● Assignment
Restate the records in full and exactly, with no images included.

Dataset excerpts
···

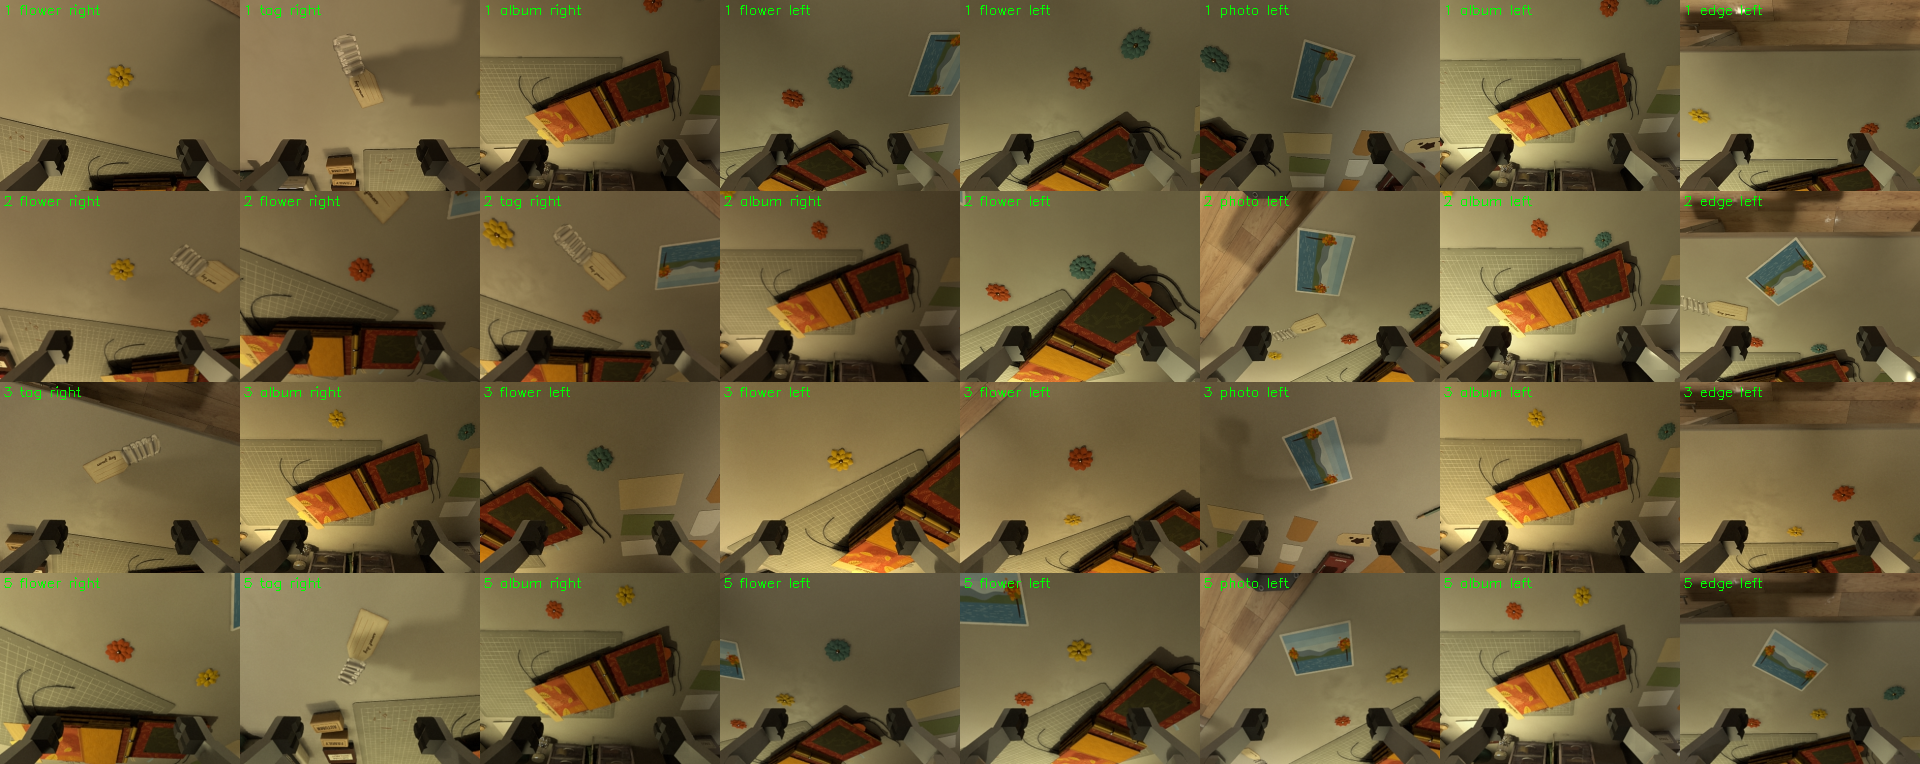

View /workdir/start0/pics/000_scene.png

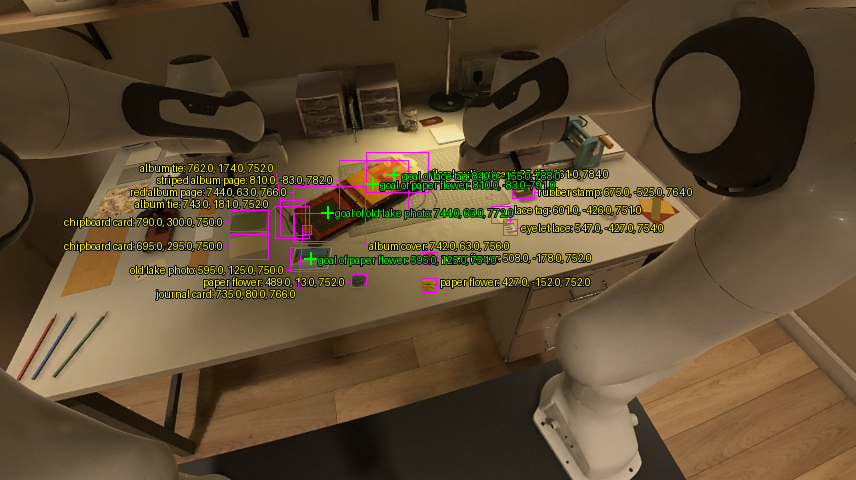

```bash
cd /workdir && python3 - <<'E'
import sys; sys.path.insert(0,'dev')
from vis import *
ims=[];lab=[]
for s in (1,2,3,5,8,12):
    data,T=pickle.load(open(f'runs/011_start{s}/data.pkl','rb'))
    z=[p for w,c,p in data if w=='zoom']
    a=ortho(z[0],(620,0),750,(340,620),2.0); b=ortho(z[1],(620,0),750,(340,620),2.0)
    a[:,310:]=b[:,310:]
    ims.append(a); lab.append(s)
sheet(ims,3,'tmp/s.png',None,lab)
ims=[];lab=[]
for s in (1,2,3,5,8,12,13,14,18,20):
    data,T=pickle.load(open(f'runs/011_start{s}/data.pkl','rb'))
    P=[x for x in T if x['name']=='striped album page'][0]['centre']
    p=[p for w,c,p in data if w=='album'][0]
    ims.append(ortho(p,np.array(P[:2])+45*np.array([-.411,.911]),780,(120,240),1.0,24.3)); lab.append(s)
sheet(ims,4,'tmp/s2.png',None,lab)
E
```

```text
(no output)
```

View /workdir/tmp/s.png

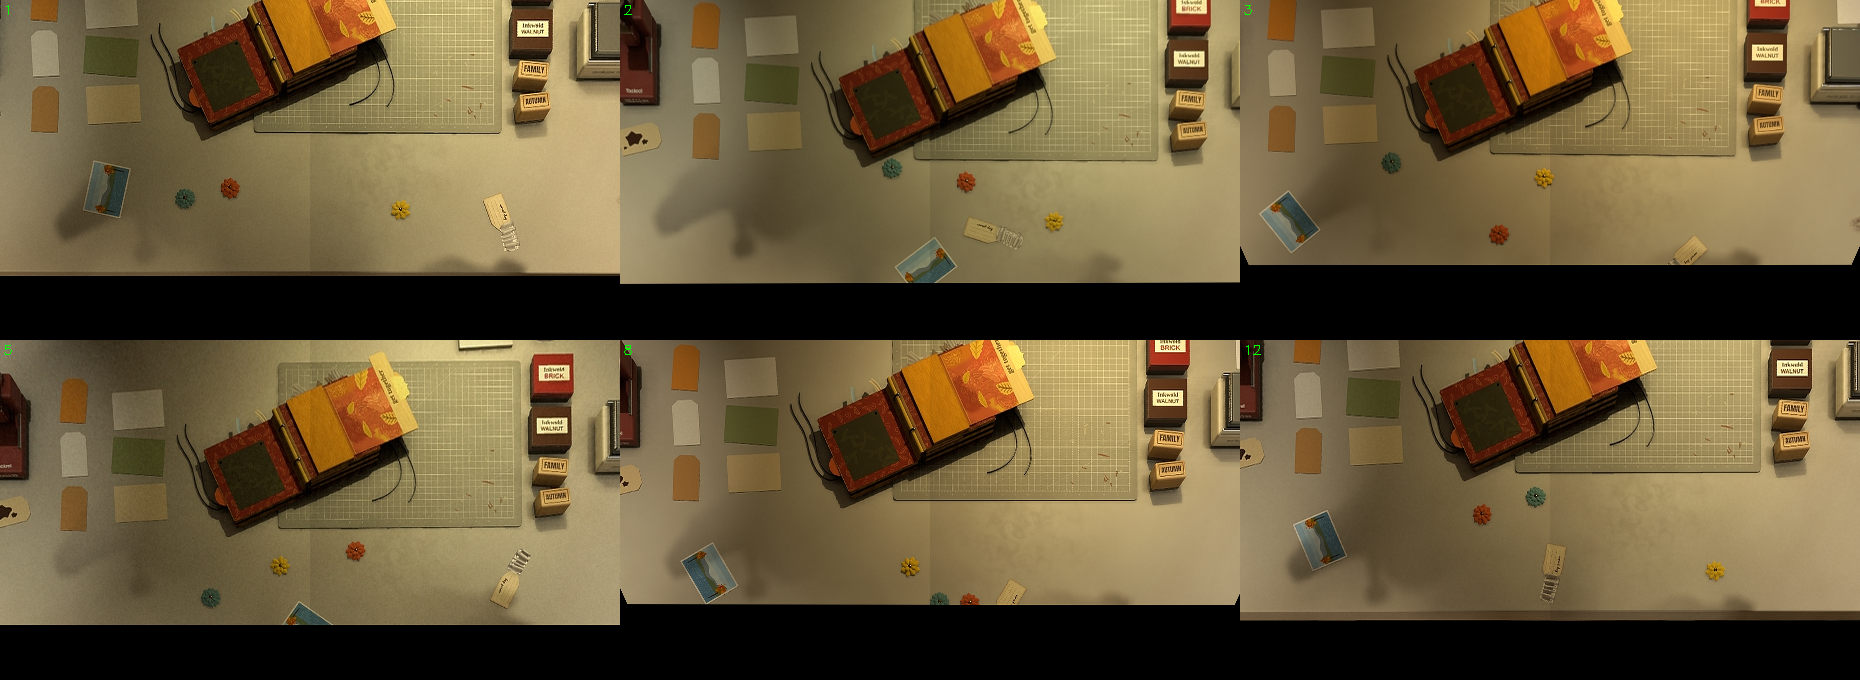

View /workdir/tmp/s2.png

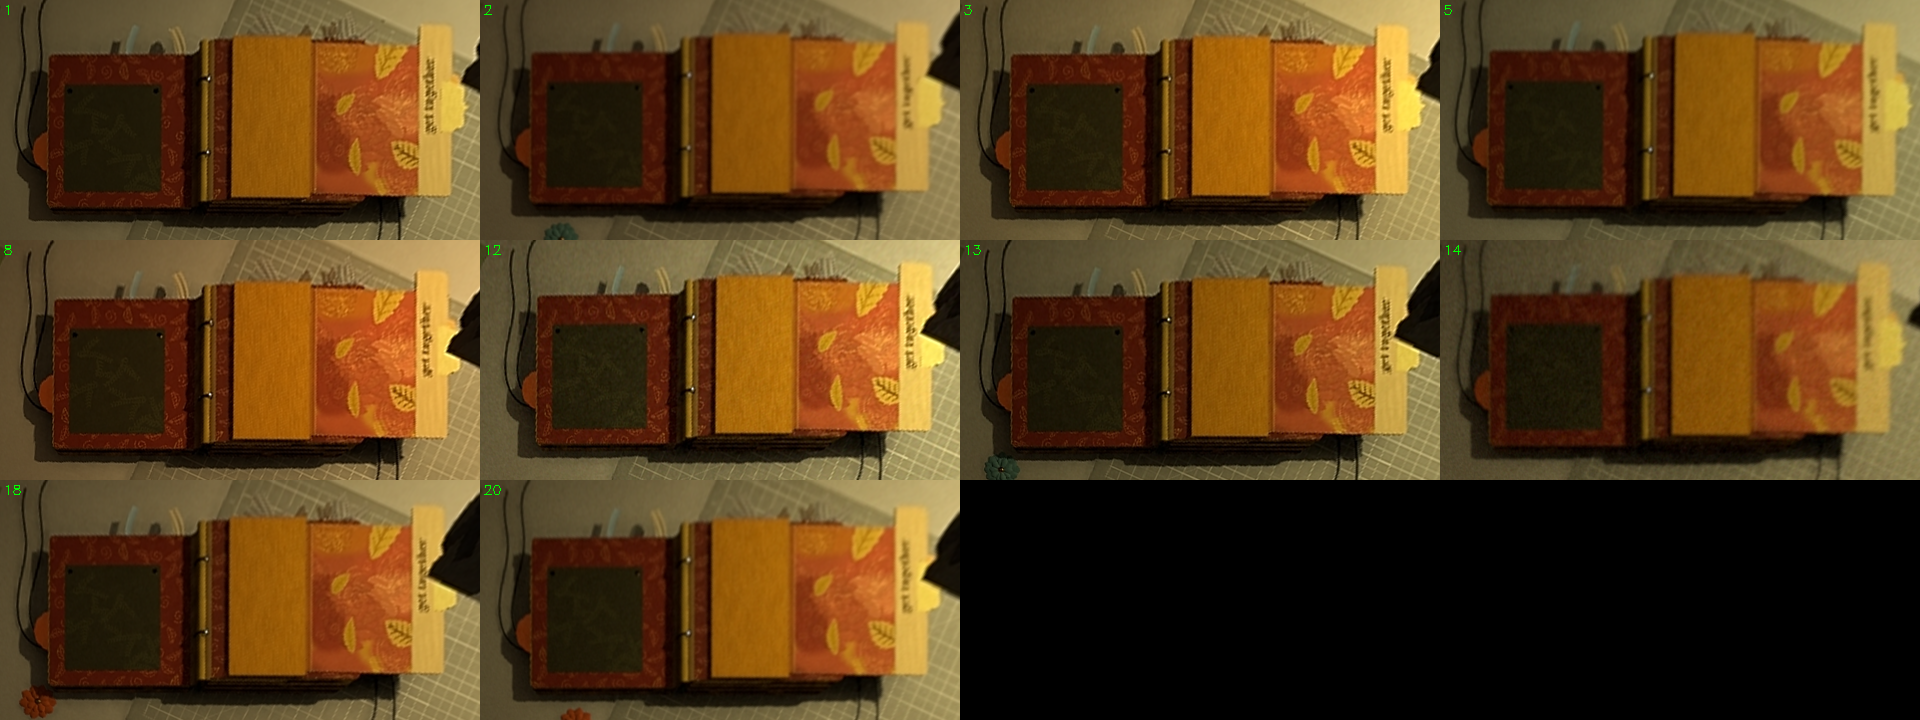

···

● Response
View /workdir/start0/pics/000_scene.png


```bash
cd /workdir && python3 - <<'E'
import sys; sys.path.insert(0,'dev')
from vis import *
ims=[];lab=[]
for s in (1,2,3,5,8,12):
    data,T=pickle.load(open(f'runs/011_start{s}/data.pkl','rb'))
    z=[p for w,c,p in data if w=='zoom']
    a=ortho(z[0],(620,0),750,(340,620),2.0); b=ortho(z[1],(620,0),750,(340,620),2.0)
    a[:,310:]=b[:,310:]
    ims.append(a); lab.append(s)
sheet(ims,3,'tmp/s.png',None,lab)
ims=[];lab=[]
for s in (1,2,3,5,8,12,13,14,18,20):
    data,T=pickle.load(open(f'runs/011_start{s}/data.pkl','rb'))
    P=[x for x in T if x['name']=='striped album page'][0]['centre']
    p=[p for w,c,p in data if w=='album'][0]
    ims.append(ortho(p,np.array(P[:2])+45*np.array([-.411,.911]),780,(120,240),1.0,24.3)); lab.append(s)
sheet(ims,4,'tmp/s2.png',None,lab)
E
```

```text
(no output)
```

View /workdir/tmp/s.png


View /workdir/tmp/s2.png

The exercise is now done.